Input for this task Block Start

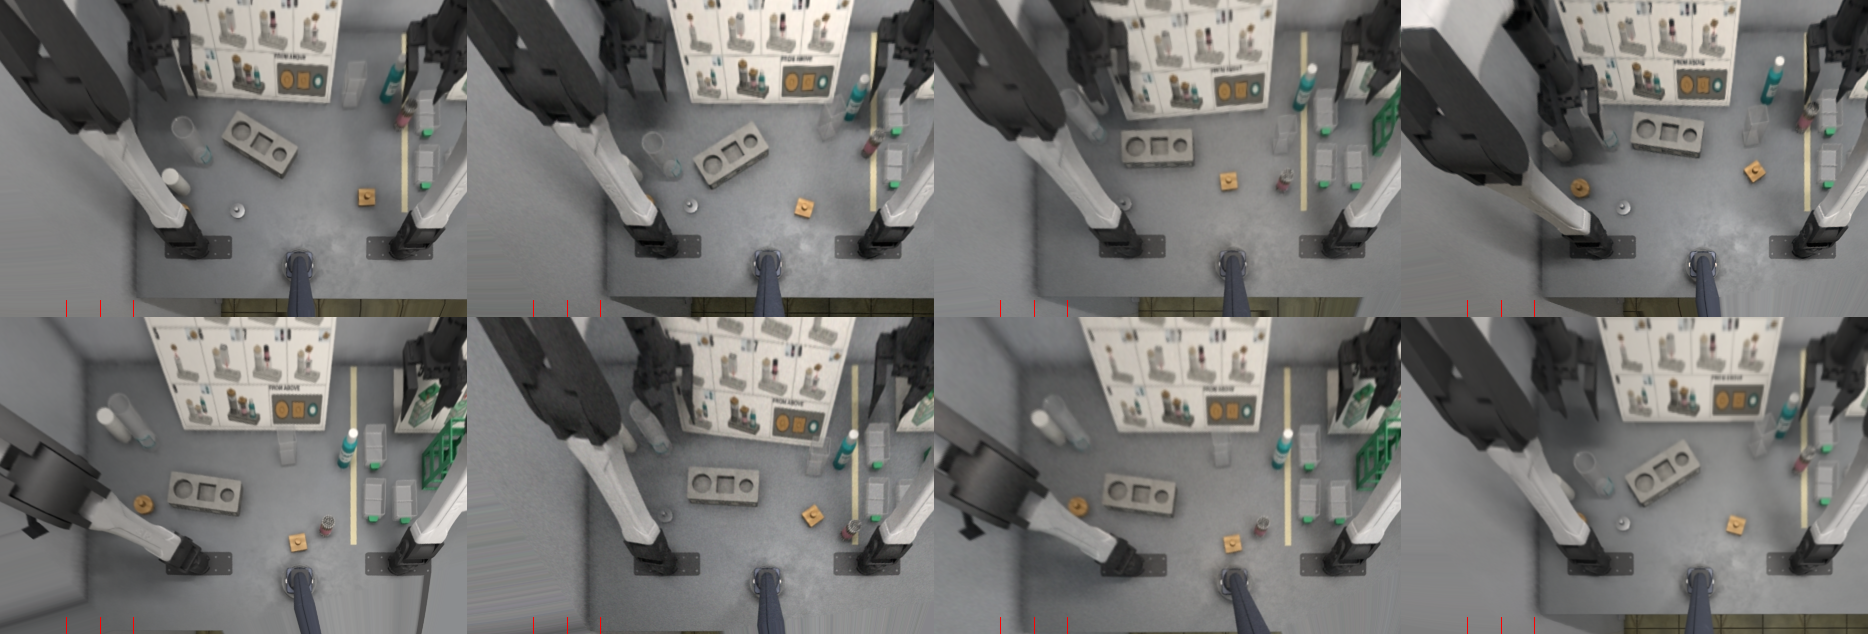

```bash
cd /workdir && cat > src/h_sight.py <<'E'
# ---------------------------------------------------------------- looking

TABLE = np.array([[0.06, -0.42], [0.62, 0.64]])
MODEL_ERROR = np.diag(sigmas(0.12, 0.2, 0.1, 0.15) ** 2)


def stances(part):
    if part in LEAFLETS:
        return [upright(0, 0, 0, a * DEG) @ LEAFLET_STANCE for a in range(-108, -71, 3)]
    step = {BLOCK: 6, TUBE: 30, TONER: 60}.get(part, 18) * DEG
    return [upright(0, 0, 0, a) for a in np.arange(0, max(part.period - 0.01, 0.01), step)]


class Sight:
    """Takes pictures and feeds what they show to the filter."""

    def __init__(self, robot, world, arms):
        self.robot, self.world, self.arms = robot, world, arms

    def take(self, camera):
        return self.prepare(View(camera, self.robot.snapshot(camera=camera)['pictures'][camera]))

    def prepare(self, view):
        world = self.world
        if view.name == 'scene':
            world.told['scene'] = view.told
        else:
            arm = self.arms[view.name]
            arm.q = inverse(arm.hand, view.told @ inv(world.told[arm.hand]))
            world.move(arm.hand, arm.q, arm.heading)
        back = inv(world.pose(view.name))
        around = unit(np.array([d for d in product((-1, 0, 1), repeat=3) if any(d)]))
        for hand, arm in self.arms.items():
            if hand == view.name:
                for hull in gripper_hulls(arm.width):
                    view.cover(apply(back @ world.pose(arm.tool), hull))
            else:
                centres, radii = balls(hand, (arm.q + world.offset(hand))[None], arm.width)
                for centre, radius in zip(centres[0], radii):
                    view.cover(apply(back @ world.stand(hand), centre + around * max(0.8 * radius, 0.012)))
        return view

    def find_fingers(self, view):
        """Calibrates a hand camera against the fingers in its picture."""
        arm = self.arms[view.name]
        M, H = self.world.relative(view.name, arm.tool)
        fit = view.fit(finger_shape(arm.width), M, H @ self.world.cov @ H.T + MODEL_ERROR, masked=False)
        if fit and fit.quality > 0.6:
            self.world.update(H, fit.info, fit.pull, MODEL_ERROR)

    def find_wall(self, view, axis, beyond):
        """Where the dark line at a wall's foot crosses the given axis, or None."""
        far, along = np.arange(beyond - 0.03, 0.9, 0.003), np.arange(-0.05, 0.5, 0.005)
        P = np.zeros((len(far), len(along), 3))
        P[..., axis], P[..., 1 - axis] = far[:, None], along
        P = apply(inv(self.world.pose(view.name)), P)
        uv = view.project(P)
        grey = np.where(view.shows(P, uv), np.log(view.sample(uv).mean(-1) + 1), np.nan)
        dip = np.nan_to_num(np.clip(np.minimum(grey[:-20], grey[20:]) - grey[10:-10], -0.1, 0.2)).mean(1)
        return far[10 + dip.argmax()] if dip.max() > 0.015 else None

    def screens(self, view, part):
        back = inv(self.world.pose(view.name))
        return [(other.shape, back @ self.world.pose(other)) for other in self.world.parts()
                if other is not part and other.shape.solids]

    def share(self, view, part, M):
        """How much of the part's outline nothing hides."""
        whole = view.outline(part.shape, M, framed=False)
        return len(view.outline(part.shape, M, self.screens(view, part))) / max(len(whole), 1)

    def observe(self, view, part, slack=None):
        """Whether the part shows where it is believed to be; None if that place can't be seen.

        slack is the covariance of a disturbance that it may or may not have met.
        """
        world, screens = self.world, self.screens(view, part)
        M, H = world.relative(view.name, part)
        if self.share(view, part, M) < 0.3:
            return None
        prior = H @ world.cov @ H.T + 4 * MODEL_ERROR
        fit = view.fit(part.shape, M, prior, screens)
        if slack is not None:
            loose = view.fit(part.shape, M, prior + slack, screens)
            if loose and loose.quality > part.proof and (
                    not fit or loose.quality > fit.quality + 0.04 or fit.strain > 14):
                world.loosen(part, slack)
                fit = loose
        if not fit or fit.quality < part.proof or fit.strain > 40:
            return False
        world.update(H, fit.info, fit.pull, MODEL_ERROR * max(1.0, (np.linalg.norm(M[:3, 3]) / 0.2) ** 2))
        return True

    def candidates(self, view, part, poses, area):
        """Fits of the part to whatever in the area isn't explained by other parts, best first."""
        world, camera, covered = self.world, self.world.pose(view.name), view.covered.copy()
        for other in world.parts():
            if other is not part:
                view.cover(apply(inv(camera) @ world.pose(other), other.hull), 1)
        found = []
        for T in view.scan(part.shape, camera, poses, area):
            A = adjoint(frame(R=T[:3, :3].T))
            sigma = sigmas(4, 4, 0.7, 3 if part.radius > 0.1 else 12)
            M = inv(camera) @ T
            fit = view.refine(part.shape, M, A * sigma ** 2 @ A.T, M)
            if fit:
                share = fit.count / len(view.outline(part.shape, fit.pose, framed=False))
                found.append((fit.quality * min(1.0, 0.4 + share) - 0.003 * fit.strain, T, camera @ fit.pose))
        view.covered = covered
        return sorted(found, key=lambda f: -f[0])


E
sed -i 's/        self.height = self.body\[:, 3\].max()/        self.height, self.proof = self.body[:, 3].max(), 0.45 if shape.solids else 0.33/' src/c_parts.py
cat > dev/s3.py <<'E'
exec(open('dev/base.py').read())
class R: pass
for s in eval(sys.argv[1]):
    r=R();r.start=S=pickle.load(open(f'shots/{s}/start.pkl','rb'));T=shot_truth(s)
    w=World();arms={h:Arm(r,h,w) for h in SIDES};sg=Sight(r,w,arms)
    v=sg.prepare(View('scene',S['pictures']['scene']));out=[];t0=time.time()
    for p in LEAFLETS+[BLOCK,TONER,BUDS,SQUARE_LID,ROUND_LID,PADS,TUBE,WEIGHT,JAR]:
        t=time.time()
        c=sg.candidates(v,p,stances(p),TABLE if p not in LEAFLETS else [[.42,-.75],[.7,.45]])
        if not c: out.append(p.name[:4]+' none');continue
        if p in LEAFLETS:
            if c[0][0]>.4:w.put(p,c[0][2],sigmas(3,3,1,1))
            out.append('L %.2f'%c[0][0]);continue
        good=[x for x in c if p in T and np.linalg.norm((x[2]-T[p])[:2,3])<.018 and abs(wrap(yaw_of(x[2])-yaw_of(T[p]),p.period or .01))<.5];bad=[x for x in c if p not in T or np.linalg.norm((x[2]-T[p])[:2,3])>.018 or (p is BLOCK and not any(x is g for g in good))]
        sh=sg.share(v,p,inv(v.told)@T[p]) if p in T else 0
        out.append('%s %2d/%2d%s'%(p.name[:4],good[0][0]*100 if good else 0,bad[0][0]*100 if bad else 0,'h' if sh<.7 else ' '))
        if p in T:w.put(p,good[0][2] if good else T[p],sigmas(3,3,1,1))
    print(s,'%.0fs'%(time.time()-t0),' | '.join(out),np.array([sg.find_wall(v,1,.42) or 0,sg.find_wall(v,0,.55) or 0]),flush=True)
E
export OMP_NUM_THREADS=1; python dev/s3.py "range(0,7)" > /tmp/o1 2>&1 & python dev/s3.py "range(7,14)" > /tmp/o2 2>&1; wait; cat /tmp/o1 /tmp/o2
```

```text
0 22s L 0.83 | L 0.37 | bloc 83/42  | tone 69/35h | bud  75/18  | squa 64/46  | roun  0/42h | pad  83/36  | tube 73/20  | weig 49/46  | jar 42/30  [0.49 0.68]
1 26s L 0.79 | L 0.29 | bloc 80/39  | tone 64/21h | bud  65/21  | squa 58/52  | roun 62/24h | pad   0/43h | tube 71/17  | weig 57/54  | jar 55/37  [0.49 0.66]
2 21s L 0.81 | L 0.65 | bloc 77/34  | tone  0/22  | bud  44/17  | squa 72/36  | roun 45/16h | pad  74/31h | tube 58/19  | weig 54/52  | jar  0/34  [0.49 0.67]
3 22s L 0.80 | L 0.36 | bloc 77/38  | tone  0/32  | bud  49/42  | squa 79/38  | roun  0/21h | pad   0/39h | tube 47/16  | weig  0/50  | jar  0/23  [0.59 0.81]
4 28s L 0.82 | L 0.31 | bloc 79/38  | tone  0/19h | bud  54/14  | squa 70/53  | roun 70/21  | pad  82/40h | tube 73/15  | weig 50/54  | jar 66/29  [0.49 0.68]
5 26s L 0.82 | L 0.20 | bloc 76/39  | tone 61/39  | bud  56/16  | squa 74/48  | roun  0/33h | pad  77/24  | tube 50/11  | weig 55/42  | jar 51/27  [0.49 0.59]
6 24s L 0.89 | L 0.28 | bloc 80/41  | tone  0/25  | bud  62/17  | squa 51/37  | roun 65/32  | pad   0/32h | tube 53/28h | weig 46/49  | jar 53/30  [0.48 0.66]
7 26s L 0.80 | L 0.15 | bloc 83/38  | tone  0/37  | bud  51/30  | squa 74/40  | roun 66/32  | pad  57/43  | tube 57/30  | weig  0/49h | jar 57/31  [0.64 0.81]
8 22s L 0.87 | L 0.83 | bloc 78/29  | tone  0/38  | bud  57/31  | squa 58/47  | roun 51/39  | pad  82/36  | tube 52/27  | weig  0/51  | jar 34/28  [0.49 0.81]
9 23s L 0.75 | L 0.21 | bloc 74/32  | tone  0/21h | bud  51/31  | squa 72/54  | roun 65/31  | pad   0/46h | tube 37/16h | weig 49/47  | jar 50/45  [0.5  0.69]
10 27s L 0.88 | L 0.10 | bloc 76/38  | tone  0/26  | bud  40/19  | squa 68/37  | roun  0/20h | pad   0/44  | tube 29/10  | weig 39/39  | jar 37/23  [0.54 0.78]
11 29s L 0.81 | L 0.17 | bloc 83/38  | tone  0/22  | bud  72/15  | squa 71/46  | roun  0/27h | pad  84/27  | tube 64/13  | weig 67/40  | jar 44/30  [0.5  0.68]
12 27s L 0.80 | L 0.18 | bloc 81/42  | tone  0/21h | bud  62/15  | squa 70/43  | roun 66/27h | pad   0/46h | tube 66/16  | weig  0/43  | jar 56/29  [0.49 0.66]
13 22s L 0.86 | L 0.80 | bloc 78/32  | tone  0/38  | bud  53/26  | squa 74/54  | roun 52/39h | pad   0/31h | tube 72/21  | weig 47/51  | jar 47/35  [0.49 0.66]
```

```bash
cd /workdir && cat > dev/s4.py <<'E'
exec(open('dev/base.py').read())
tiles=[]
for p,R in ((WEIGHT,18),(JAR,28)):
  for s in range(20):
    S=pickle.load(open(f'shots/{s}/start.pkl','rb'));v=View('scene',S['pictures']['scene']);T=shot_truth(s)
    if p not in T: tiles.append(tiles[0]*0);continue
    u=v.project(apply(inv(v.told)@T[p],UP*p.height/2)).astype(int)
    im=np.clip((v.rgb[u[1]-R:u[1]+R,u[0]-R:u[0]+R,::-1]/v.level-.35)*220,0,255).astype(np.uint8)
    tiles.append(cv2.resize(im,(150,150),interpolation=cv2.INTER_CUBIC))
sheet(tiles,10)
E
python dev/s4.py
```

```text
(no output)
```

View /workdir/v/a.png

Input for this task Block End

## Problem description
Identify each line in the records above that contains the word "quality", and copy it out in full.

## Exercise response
        if fit and fit.quality > 0.6:
            if loose and loose.quality > part.proof and (
                    not fit or loose.quality > fit.quality + 0.04 or fit.strain > 14):
        if not fit or fit.quality < part.proof or fit.strain > 40:
                found.append((fit.quality * min(1.0, 0.4 + share) - 0.003 * fit.strain, T, camera @ fit.pose))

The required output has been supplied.